Three panels in Cappella di San Pio V (the 3rd on the right of the nave) depict miracles associated with Pope Pius V:

  1. The panel on the left wall is by Mattia Batini.  It depicts Pius V as he is about to kiss the feet of a crucifix that his enemies had covered in poison.  As he did moved forward, the feet of the crucifix detached themselves from the cross and eluded the proffered kiss, thereby saving his life.

  2. The panel on the altar is by Giuseppe Laudati.  It depicts Pius V placing dust from the site of the Circus of Nero into a handkerchief offered by his companion, the Polish ambassador.   When the ambassador later opened the cloth, the dust had been transformed into the blood of martyrs.

  3. The panel on the right wall is by Giacinto Boccanera.  It depicts Pius V appearing to a dying man.   [Is he appearing posthumously to the Emperor Maximilian II, who refused the Last Rites  on his deathbed in 1576 ??]

Panels in Cappella di Santa Rosa da Lima (ca. 1730)

     

                                       Mystical marriage of                       Mystical marriage of

                                           St Rose of Lima                              St Catherine of Siena                            

Two panels in the Cappella di Santa Rosa da Lima (the 2nd on the right of the nave) are by Giuseppe Laudati:

  1. the mystical marriage of St Rose of Lima (on the altar); and

  2. the mystical marriage of St Catherine of Siena (on the right wall).

The painter of another panel of mystical marriage of St Rose of Lima on the left wall is unknown: it is dated by inscription to 1739, two years after the death of Giuseppe Laudati.

Blessed Colomba da Rieti (18th century)

This altarpiece in the Cappella della Beata Colomba (the 1st on the right of the nave) is a copy of another (ca. 1505) that is attributed to Giannicola di Paolo .  The original, which was painted soon after the death of the Blessed Colomba and was probably placed over the altar that housed her relics, was moved to the Galleria Nazionale in 1863 - (see the page “Art from the Complex”). 

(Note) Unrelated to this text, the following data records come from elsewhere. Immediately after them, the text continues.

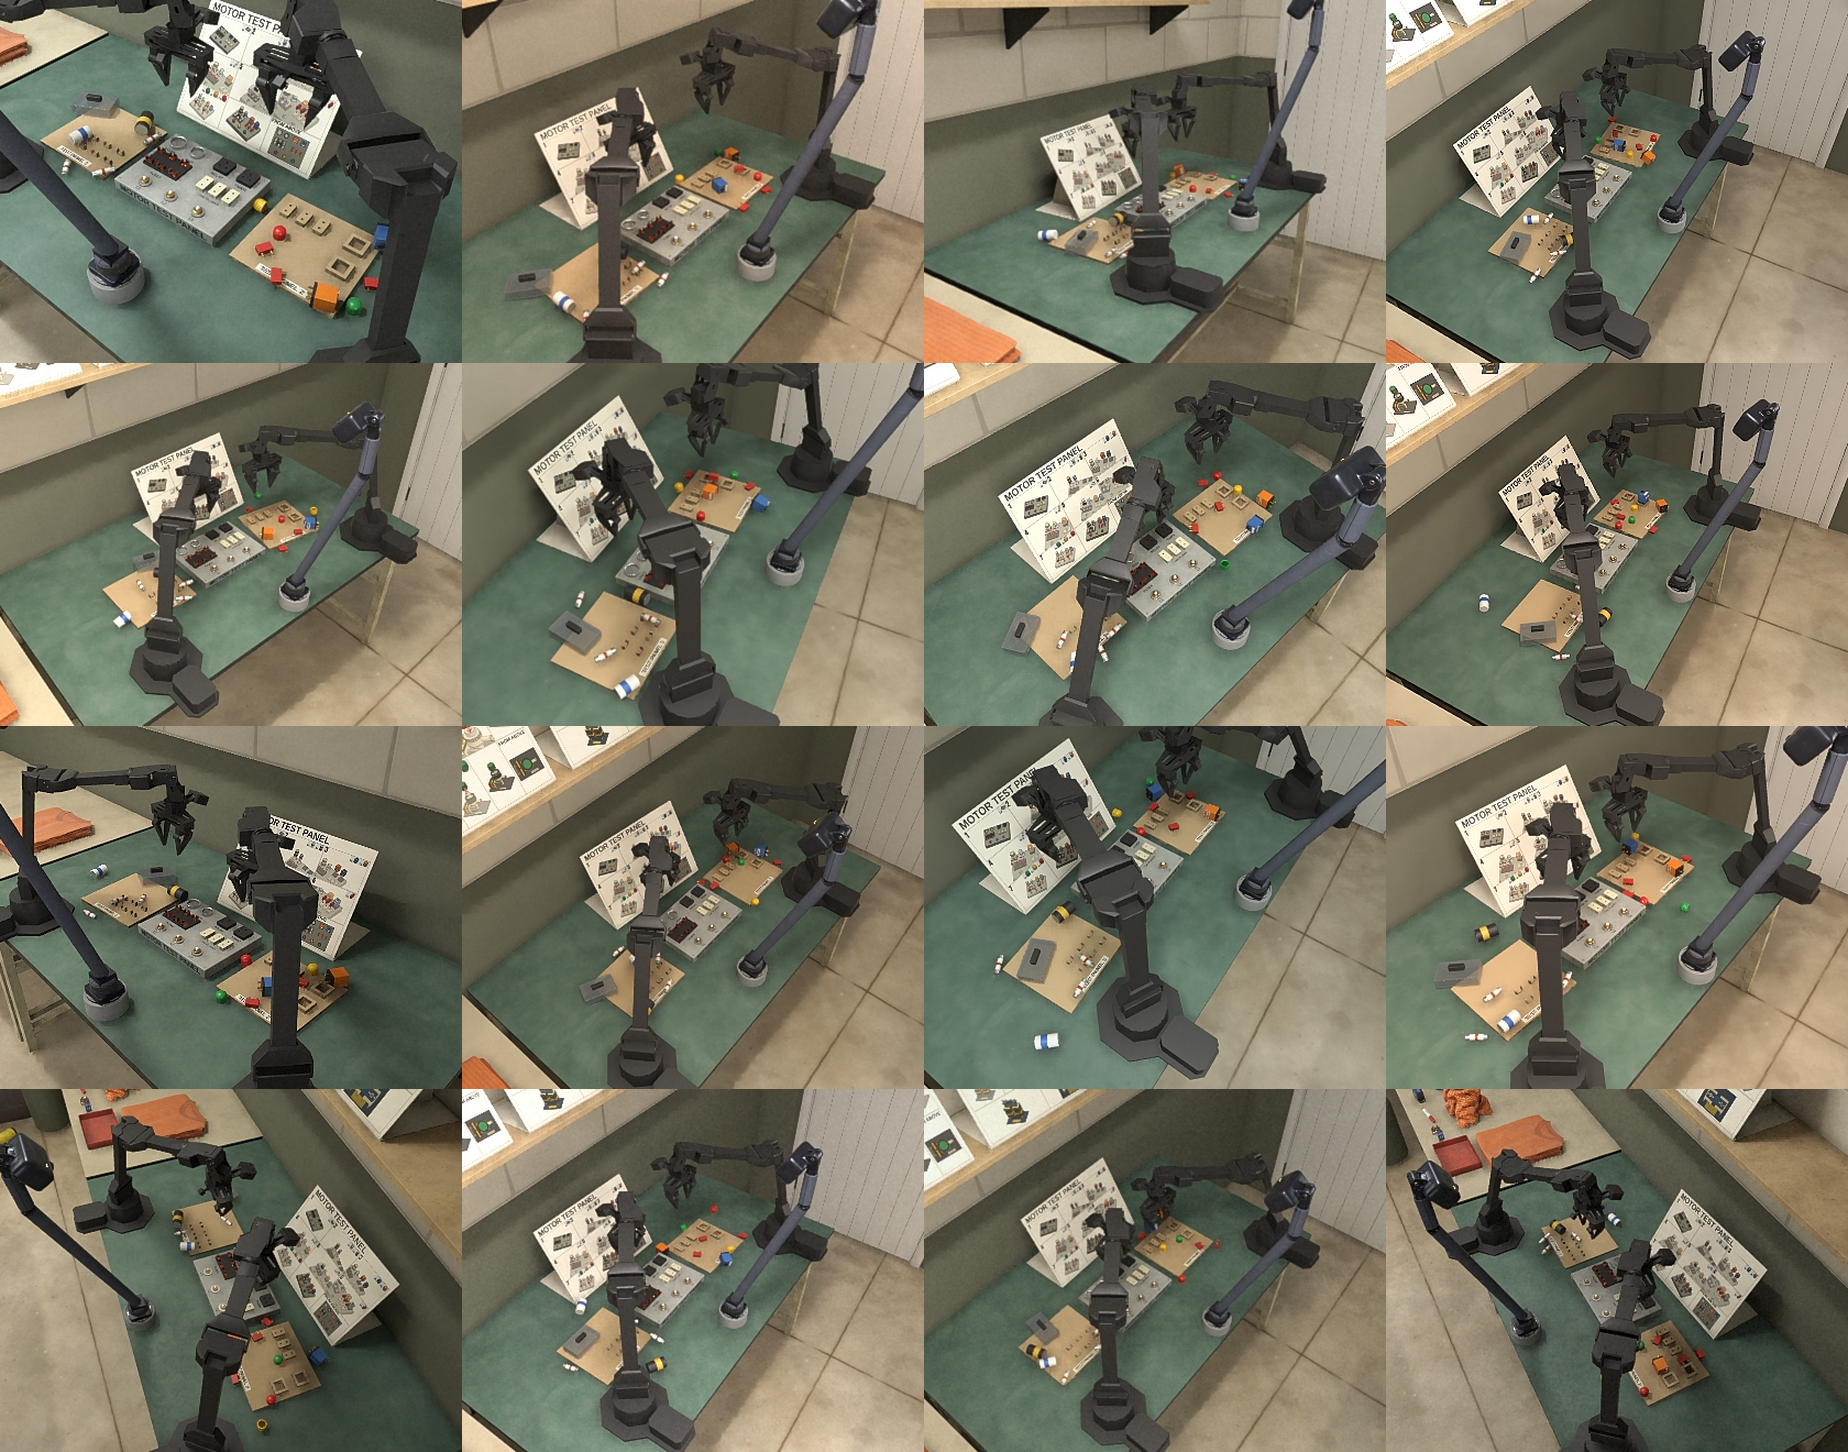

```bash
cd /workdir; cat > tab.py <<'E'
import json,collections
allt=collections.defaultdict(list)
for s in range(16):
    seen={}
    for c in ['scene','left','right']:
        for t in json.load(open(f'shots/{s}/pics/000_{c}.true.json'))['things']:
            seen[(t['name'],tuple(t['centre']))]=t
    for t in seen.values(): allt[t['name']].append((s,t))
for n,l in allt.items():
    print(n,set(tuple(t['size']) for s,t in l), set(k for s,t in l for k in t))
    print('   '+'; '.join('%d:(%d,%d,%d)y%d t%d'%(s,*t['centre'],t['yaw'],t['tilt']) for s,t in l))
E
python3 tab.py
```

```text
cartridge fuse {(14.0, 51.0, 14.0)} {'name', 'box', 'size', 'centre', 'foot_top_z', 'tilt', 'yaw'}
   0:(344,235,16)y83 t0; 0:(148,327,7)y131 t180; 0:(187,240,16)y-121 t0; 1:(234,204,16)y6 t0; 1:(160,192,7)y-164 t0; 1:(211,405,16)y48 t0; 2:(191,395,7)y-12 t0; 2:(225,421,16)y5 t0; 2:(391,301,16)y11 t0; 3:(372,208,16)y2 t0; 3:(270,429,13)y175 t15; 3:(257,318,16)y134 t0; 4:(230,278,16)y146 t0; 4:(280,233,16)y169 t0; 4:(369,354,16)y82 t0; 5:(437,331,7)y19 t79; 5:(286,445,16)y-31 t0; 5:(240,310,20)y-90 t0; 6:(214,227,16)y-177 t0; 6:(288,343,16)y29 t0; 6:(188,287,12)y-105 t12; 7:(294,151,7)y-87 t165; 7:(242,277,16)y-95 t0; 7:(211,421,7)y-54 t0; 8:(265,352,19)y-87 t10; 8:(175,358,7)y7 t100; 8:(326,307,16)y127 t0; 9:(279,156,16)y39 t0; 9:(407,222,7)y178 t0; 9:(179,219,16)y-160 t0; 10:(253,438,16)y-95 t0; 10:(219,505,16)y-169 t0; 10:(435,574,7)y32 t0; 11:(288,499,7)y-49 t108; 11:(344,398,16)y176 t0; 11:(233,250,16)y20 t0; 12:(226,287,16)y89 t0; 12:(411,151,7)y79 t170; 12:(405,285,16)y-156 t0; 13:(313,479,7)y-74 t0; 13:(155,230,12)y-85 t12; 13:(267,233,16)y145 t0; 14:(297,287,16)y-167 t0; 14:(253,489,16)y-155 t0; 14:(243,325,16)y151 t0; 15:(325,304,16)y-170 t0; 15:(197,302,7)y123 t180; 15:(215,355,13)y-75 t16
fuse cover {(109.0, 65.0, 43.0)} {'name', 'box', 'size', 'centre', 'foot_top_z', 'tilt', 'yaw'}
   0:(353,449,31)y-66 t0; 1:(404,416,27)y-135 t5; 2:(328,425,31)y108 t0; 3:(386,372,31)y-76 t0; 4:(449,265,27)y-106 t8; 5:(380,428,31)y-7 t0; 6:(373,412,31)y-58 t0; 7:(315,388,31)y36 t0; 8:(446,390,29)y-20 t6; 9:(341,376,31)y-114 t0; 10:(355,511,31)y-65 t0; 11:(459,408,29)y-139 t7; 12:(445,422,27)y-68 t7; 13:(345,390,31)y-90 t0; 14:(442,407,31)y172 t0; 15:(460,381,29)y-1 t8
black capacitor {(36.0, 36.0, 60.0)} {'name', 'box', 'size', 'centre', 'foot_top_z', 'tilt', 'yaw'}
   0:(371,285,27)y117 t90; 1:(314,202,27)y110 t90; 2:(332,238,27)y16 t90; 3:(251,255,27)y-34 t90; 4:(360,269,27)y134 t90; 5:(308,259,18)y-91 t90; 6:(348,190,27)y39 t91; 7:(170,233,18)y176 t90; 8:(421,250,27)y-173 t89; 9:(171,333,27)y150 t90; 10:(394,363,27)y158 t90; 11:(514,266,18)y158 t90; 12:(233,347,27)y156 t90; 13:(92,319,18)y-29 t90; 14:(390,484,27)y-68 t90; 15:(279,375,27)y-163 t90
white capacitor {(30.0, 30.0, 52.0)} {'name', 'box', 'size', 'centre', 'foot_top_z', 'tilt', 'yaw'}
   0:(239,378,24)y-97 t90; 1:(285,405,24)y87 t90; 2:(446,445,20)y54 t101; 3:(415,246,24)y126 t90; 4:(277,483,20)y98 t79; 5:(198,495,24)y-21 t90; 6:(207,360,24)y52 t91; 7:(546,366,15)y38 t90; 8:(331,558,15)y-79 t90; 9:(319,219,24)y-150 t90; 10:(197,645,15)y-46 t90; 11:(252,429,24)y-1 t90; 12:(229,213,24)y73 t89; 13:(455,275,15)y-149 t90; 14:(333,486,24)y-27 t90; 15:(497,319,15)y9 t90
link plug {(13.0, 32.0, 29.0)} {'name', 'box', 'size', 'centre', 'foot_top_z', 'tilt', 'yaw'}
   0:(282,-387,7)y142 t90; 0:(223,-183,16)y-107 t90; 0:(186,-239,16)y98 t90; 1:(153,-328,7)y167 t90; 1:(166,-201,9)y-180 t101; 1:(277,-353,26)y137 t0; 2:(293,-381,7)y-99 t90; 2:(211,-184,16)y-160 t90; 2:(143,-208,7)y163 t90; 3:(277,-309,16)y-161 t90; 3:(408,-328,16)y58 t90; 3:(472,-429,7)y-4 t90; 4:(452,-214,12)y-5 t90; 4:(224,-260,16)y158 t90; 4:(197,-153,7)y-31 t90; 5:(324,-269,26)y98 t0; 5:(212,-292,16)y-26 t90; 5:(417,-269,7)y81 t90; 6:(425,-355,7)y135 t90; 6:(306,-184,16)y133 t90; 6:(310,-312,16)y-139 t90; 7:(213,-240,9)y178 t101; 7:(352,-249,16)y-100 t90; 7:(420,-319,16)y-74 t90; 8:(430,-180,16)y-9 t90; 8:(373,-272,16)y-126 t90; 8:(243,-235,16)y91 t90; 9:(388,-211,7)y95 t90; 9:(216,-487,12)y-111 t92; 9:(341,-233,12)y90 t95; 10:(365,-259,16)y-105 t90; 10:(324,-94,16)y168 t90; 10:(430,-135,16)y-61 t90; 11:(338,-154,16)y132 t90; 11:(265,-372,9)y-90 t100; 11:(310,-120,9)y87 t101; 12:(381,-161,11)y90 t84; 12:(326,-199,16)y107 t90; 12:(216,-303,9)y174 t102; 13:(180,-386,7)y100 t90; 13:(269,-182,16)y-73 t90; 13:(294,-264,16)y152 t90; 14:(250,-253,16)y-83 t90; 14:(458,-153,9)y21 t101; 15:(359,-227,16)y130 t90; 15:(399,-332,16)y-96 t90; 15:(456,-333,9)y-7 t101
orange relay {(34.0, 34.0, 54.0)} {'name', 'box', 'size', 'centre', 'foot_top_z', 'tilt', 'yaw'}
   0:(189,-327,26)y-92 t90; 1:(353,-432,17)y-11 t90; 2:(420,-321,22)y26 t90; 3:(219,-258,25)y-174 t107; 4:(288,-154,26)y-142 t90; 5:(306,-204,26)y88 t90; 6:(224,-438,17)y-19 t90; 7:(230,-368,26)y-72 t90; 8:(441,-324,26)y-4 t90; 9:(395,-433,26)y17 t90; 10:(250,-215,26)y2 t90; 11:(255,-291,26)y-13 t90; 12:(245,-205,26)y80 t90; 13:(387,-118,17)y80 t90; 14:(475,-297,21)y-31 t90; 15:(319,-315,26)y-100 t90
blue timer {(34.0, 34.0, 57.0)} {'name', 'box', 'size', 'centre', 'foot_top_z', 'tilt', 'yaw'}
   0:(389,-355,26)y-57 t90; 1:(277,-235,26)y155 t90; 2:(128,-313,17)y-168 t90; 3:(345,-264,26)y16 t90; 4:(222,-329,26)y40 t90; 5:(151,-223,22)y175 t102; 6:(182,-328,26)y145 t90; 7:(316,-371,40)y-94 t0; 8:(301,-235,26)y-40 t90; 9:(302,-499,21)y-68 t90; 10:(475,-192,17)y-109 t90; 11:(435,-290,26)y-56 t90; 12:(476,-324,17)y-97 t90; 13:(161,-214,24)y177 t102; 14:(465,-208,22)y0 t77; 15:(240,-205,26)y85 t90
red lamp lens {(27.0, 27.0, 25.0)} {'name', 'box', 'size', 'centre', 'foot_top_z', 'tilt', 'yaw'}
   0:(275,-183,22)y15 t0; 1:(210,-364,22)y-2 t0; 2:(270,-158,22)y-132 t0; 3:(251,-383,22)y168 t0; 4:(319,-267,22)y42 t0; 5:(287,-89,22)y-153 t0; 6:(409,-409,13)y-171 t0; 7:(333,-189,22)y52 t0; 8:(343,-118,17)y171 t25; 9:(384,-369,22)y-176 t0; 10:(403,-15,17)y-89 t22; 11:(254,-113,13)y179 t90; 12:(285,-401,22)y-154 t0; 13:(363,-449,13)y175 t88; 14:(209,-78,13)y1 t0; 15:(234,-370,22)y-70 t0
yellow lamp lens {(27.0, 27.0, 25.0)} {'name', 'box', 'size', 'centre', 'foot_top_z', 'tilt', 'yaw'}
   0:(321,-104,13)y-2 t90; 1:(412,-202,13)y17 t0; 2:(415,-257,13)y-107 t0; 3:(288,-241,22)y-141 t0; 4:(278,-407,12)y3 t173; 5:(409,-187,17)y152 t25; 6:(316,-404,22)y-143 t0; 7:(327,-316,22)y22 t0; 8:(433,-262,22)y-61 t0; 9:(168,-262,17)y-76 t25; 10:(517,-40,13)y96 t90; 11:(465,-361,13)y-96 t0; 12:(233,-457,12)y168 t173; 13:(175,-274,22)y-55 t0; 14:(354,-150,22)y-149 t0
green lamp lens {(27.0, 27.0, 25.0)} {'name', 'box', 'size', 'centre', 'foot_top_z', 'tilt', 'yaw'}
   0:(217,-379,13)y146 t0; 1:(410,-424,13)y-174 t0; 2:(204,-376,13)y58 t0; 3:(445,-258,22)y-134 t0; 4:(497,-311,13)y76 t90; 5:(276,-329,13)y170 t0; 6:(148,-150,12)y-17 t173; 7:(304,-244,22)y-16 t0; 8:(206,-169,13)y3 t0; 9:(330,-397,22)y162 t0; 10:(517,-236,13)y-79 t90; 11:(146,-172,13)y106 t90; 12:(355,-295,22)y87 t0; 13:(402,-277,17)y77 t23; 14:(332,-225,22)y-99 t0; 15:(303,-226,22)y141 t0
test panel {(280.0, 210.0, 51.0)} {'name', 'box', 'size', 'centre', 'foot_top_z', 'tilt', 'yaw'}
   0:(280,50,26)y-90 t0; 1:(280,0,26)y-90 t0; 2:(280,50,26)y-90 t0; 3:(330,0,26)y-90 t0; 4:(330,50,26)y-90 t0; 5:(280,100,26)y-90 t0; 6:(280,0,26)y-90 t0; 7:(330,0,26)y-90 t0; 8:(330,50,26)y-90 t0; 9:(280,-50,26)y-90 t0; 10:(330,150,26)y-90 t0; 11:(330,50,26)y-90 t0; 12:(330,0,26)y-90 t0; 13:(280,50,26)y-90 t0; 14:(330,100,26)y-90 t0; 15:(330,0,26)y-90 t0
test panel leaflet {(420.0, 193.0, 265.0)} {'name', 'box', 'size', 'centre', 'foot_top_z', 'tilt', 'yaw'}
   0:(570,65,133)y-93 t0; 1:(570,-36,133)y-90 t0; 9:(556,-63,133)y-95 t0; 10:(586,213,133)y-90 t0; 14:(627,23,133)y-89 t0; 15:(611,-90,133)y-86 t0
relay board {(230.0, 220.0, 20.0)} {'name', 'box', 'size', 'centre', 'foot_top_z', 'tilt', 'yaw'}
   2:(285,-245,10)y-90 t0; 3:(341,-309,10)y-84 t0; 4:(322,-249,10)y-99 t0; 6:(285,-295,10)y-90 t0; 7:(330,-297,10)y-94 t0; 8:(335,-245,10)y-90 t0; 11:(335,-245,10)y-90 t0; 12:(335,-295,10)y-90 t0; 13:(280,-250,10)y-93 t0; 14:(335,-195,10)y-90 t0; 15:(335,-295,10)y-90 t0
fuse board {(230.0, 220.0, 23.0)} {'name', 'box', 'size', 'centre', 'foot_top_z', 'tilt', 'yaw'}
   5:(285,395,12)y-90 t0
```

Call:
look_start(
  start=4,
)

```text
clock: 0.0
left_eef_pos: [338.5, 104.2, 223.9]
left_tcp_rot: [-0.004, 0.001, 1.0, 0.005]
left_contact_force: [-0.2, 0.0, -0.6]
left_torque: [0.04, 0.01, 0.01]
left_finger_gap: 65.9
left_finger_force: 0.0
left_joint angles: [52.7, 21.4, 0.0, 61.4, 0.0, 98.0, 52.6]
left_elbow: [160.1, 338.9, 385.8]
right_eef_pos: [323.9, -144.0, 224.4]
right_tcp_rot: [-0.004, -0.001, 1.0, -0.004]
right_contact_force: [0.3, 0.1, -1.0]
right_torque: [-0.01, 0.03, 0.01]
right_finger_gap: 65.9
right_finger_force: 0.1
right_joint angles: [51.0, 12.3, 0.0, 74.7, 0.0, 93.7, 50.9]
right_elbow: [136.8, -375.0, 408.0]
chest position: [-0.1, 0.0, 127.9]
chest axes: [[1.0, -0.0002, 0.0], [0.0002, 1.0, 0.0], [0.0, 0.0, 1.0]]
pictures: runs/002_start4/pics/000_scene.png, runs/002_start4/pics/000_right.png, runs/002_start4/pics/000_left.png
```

The panel depicts the Blessed Colomba standing on a terrace set in a landscape.  She holds a dove, a rosary, a small wooden cross and a lily.  The hand of Jesus appears in the top right hand corner, offering her the Host.  The inscription along the bottom that identifies her seems to be a later addition.

Sacristy


The sacristy, which is reached by the door on the left of the back wall of the left transept, was rebuilt in 1726.

Madonna and Child with saints (17th century)

The altarpiece on the altar of the sacristy, which is attributed to Benedetto Bandiera, depicts the Madonna and Child in glory, with SS Catherine of Alexandria, Hyacinth and Charles Borromeo.





Frescoes (ca. 1726)

The frescoes in the vaults were commissioned from Mattia Batini.  They include this one at the centre, which depicts St Dominic in glory.